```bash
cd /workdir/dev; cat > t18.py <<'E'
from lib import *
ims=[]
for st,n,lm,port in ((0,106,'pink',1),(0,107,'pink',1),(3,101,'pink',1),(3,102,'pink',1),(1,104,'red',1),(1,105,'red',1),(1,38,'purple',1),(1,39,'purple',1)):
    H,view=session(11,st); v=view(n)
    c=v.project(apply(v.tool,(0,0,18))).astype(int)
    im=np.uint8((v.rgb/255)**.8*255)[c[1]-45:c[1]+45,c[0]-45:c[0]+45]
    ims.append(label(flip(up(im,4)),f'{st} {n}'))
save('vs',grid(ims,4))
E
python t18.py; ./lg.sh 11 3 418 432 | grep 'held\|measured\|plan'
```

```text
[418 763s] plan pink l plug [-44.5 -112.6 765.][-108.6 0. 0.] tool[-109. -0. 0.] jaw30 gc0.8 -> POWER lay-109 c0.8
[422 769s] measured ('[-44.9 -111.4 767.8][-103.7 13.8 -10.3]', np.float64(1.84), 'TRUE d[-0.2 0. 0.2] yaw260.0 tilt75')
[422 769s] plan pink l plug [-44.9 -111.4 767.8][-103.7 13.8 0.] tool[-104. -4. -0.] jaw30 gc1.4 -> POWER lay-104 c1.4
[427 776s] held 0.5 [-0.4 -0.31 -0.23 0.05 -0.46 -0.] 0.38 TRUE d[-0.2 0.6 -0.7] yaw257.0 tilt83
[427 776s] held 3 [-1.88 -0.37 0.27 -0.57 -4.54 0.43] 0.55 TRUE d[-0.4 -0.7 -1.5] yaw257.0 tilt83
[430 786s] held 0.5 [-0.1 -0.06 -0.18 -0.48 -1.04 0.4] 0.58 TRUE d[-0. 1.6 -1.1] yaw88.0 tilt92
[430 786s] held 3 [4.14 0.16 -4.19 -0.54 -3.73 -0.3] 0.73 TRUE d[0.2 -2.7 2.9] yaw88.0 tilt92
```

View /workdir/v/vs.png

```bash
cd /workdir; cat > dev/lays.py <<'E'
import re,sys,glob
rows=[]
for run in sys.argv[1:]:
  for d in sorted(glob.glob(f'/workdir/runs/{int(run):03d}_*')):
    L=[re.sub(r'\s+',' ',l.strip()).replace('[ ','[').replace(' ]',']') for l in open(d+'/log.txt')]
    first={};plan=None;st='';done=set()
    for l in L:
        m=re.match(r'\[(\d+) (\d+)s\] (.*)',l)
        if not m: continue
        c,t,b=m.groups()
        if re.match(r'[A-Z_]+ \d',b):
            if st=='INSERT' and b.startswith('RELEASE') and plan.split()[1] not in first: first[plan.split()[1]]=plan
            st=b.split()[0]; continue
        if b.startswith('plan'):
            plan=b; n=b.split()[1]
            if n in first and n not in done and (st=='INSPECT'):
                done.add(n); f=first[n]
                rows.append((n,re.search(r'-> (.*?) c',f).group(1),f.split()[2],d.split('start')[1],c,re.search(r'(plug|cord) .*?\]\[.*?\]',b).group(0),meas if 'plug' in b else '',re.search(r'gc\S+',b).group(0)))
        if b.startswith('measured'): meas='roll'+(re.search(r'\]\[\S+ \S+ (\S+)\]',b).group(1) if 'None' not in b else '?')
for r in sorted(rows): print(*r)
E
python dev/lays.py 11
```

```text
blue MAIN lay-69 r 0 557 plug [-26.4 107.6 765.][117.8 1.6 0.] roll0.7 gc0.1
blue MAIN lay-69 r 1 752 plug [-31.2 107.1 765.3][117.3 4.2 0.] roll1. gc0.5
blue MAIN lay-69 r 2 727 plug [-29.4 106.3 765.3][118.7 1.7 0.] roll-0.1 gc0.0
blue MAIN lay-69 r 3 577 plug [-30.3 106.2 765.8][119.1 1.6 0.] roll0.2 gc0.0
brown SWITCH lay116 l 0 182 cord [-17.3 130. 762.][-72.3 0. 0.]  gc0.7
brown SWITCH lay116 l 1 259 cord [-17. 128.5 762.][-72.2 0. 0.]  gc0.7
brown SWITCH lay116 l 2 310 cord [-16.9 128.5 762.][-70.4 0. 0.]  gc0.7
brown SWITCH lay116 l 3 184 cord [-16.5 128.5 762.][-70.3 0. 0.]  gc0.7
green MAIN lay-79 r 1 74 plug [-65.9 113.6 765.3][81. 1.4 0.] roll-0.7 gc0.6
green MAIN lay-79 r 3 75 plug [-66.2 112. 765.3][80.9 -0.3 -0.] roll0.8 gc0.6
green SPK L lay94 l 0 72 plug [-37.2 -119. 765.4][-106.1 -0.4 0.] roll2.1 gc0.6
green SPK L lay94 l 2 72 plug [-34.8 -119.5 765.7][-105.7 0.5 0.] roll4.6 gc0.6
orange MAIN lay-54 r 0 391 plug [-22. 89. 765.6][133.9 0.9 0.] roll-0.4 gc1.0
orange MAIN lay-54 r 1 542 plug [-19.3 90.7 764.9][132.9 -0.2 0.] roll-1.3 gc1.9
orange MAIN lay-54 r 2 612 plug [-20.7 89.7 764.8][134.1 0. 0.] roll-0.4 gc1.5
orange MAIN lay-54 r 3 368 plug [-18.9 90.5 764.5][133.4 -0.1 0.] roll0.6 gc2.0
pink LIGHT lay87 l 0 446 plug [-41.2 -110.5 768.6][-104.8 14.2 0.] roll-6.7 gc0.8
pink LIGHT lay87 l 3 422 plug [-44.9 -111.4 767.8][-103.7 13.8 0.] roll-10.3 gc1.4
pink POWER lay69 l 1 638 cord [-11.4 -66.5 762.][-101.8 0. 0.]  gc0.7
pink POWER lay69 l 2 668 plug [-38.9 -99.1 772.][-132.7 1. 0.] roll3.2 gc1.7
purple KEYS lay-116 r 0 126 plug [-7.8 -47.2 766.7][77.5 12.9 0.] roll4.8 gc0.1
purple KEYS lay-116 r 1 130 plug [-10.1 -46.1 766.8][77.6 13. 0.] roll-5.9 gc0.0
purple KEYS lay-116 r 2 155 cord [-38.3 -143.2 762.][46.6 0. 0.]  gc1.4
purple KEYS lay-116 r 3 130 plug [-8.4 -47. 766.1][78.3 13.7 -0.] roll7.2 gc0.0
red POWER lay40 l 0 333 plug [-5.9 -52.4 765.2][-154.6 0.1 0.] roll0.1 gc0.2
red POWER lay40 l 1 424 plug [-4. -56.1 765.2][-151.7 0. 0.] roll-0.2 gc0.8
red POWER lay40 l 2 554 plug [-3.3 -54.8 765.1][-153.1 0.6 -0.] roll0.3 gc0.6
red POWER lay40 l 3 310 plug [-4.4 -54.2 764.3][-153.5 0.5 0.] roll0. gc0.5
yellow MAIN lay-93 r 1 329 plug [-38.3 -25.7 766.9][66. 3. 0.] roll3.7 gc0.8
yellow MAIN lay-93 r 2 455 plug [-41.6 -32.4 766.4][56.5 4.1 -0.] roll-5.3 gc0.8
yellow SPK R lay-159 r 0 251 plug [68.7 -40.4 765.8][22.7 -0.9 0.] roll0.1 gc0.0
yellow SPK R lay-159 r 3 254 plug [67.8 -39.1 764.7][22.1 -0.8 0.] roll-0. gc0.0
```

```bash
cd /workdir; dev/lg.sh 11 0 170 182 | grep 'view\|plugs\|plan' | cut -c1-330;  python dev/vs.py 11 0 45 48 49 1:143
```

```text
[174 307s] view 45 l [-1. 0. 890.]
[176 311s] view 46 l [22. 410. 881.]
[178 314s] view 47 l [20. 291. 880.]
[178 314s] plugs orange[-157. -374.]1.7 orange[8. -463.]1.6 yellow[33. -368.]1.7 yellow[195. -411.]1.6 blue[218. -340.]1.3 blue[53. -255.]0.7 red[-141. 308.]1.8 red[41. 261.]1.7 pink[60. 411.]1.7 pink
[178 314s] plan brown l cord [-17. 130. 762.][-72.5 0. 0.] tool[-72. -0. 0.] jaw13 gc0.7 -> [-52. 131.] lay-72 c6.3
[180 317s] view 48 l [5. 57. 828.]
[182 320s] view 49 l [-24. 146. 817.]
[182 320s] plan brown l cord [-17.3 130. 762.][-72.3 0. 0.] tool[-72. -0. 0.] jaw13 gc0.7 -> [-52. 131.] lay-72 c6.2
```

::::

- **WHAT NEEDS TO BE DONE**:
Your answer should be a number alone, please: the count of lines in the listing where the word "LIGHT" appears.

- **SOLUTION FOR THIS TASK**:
2